Quirinito, la Ley de Partidos y el clásico circo y pan

Millizen Uribe

Para mí es imposible no detenerme, de manera recurrente, en el vergonzoso hecho de que, en 173 años de vida republicana, en nuestro país no esté resuelto, de manera definitiva, ni un solo de los problemas fundamentales.
Una de las causas tiene que ver con que, a pesar de que nuestro país es uno de los más vanguardistas en relación a número, modalidad e incidencia de los medios de comunicación, el poderío que constituye la opinión pública, se limita, en muchos casos, al show, a la espectacularidad y al morbo.
Así vemos que, como sociedad, vamos de un tema a otro, y olvidamos, con una facilidad pasmosa, quedándonos en lo superficial y sin llegar soluciones o tocar, al menos, los aspectos fundamentales.
Un ejemplo es la actual coyuntura, en la que, se supone, debemos dedicarnos y conformarnos con, por un lado, el falso “debate” de la Ley de Partidos, y, por el otro, los detalles del caso de Quirinito.

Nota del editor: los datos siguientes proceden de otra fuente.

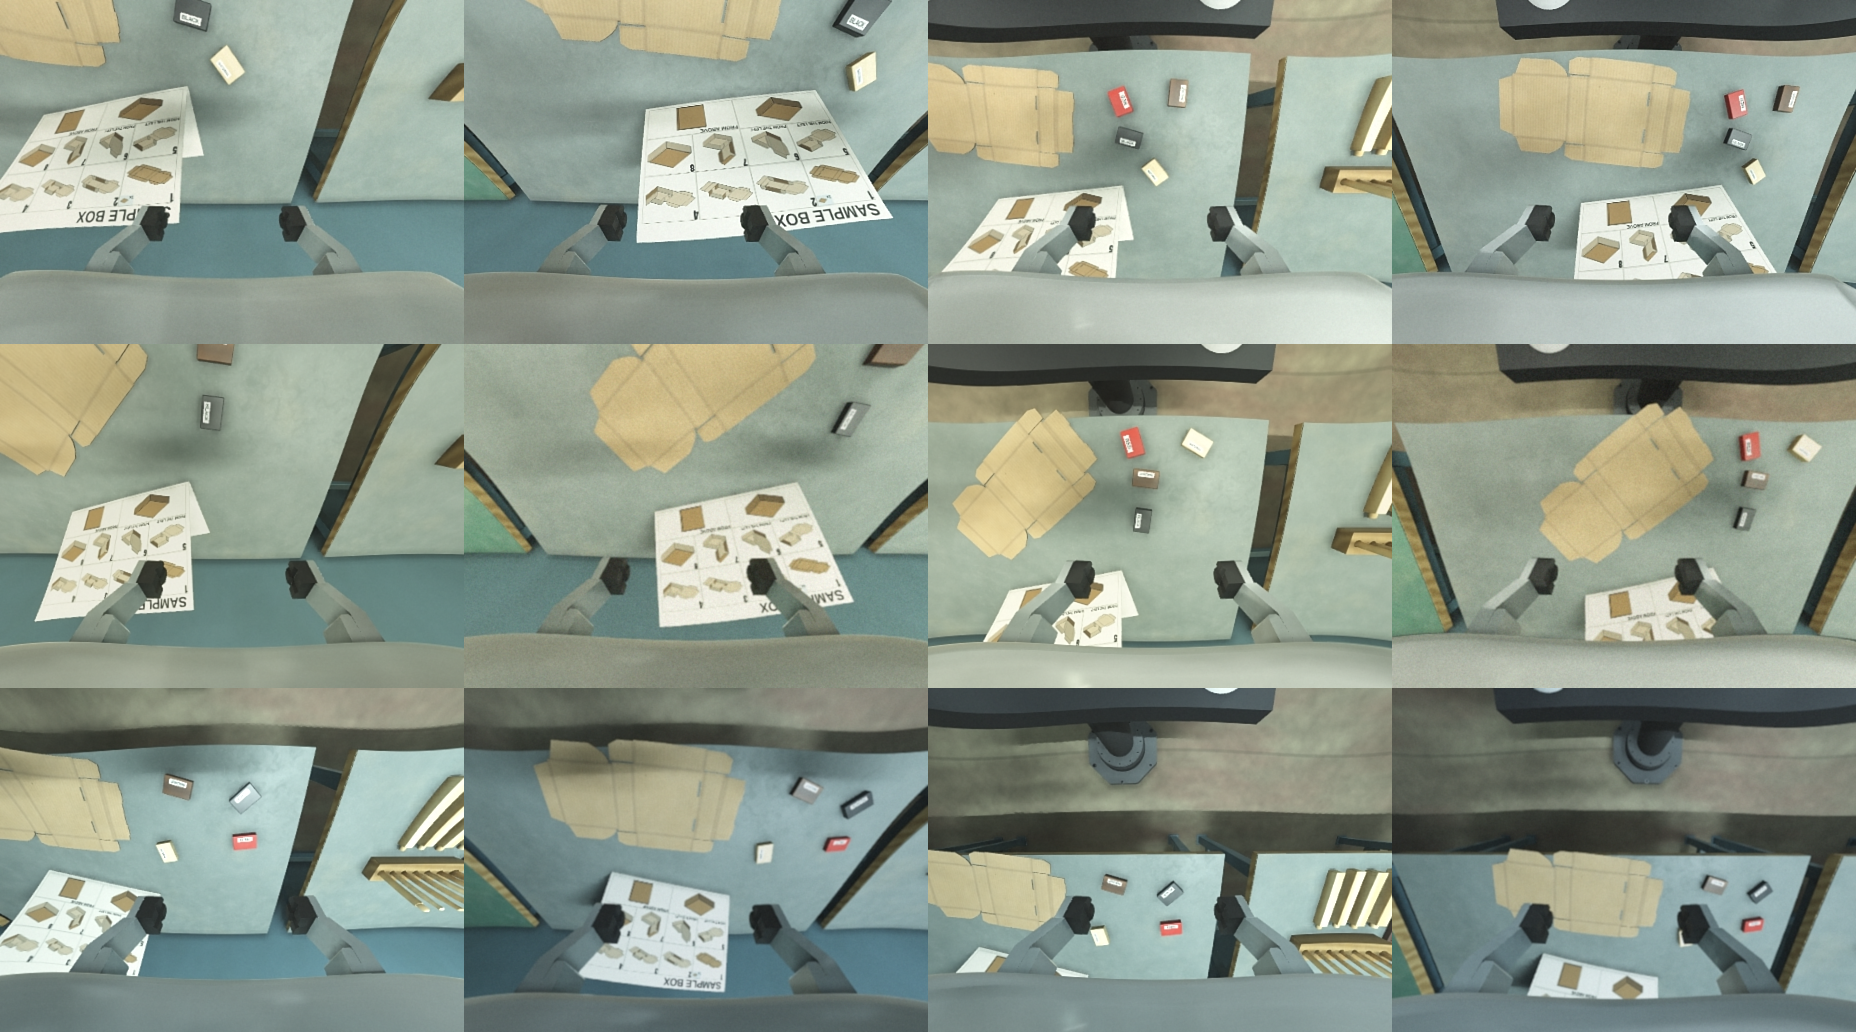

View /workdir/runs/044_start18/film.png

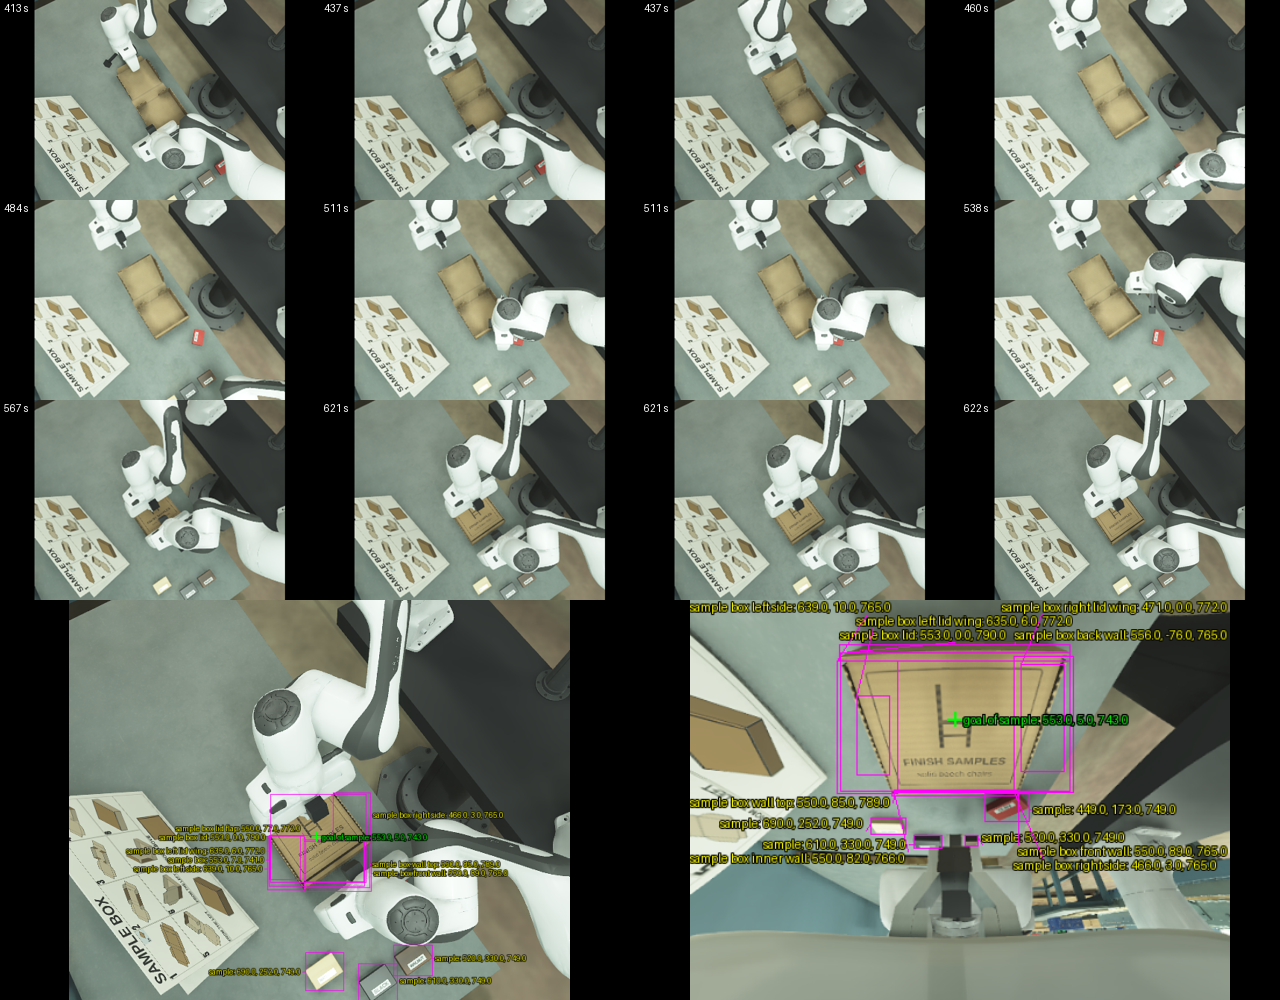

El primero confirma la superficialidad: un tema fundamental para el juego democrático, como el de los partidos, se quiere enfocar en un dilema de facciones partidarias internas, como padrón abierto o cerrado, primarias individuales o simultáneas. Evadiendo aspectos fundamentales como la falta de representatividad y el esquema de financiamiento y, sin referirse a una obviedad: una ley es insuficiente, habría que cambiar la cultura política.
El segundo, el de Quirinito,reviste de una importancia capital al tratarse de una posible red que envuelve a quienes están llamados a hacer cumplir la ley, a garantizar la justicia, sin embargo se enfoca desde el show, el morbo.
Ahora bien, ambos demuestran que no se equivocó Marcha Verde al situar, junto con una parte importante de la ciudadanía, la corrupción como un problema fundamental y nodal en la sociedad dominicana de hoy día. En la República Dominicana hay un problema de administración de los recursos públicos y de impunidad. Y este caso de Quirinito lo comprueba.
Pero, al igual que con la Ley de Partidos, hace falta cambio de cultura y mucha voluntad política, por eso cuando llegamos al fondo, con en el caso Odebrecht, buque insignia de la corrupción y la impunidad, recurrieron, nueva vez, al morbo para sacar el tema de agenda.
Como consecuencia, cuando hoy deberíamos estar discutiendo el tema del presupuesto, porque ahí se expresa la voluntad política real y las prioridades de Estado, estamos distraídos con la fábula de Quirinito y la novela de las primarias.
Ya los romanos probaron la efectividad: al pueblo, cuando no hay pan, circo. Al pueblo cuando no hay pan, ¡circo!